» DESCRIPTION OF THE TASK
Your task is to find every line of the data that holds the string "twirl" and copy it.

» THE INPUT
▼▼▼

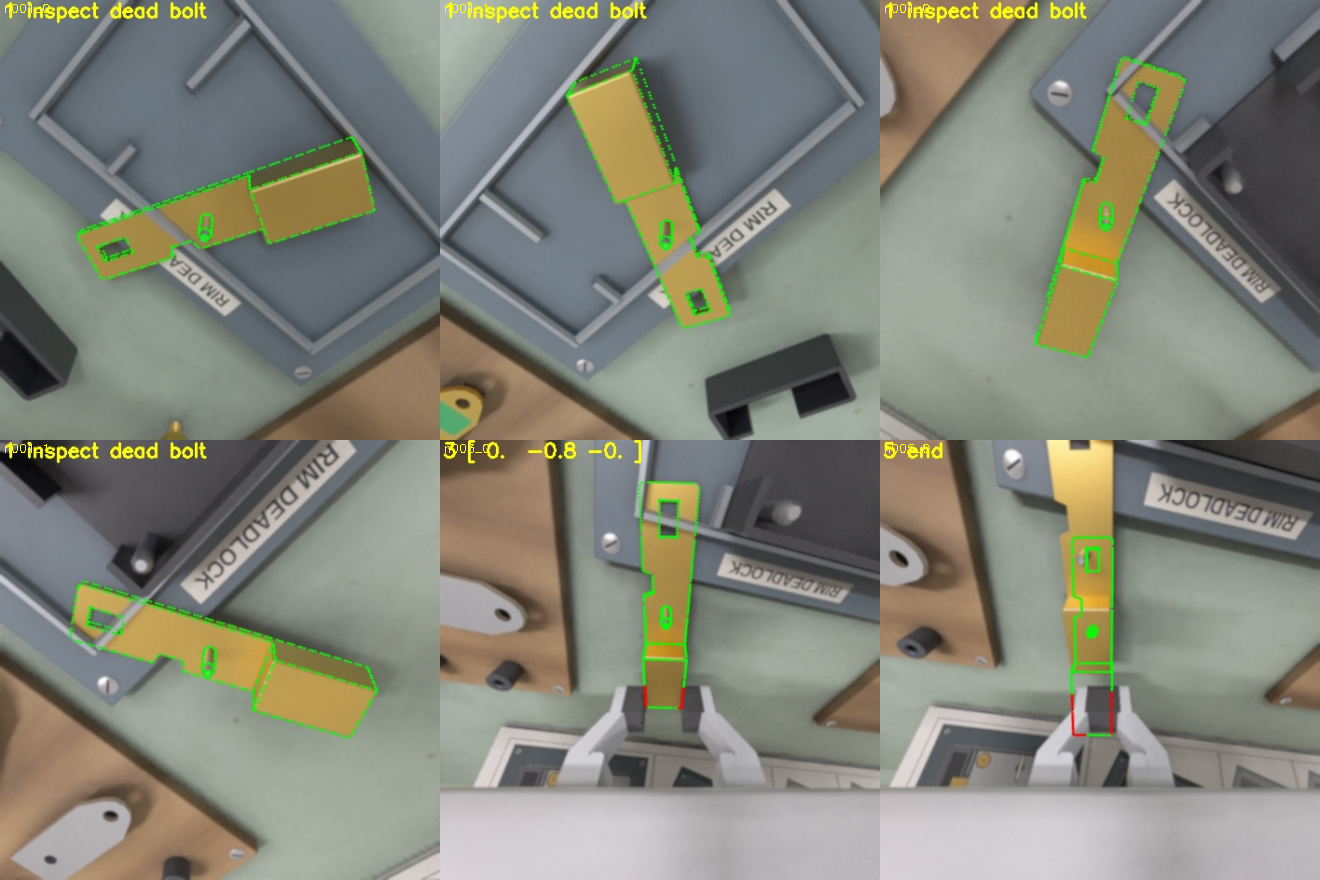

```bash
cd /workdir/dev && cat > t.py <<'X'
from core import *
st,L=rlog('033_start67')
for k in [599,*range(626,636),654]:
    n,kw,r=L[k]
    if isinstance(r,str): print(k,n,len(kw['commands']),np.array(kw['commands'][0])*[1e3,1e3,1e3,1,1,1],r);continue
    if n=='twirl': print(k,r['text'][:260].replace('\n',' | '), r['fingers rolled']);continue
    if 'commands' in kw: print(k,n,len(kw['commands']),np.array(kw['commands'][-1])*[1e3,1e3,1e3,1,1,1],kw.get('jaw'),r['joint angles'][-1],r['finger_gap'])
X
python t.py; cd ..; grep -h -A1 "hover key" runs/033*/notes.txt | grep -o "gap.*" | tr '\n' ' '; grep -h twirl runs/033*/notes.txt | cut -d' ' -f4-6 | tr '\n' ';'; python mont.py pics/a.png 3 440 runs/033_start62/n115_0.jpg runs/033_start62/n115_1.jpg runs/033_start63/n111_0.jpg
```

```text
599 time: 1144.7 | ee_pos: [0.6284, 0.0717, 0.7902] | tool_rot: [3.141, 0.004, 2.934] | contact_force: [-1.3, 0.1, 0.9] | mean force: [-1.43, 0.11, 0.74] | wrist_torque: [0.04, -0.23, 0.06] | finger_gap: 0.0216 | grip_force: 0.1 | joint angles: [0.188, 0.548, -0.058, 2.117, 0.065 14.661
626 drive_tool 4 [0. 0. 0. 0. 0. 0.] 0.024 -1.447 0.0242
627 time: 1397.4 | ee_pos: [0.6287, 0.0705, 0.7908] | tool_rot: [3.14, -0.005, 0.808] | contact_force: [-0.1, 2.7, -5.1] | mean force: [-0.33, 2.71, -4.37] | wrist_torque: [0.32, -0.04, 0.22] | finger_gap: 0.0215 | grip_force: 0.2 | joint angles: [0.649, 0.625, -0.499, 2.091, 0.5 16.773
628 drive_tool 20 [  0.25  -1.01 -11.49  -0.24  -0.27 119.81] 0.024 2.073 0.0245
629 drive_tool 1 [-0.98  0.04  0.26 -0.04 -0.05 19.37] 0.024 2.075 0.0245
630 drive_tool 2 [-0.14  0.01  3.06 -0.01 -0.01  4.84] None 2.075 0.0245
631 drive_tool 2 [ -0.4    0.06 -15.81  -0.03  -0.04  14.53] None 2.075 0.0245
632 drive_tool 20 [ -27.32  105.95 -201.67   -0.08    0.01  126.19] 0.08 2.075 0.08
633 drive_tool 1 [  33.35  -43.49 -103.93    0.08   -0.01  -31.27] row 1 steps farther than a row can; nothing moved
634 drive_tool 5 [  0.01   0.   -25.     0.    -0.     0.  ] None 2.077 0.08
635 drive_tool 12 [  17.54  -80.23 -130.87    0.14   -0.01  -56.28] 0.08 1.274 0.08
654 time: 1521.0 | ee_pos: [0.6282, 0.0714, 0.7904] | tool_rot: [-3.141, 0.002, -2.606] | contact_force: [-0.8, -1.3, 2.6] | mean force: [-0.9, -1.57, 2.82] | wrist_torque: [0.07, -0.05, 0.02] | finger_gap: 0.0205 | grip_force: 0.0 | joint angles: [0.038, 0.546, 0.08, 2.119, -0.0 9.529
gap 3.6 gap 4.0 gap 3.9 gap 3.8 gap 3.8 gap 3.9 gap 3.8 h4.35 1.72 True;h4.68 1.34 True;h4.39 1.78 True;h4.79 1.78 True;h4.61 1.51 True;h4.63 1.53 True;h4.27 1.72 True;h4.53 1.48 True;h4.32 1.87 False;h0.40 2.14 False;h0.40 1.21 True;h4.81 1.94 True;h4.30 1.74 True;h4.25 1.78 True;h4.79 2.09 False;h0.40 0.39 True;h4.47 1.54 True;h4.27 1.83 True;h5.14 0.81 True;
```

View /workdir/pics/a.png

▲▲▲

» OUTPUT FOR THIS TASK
    if n=='twirl': print(k,r['text'][:260].replace('\n',' | '), r['fingers rolled']);continue
python t.py; cd ..; grep -h -A1 "hover key" runs/033*/notes.txt | grep -o "gap.*" | tr '\n' ' '; grep -h twirl runs/033*/notes.txt | cut -d' ' -f4-6 | tr '\n' ';'; python mont.py pics/a.png 3 440 runs/033_start62/n115_0.jpg runs/033_start62/n115_1.jpg runs/033_start63/n111_0.jpg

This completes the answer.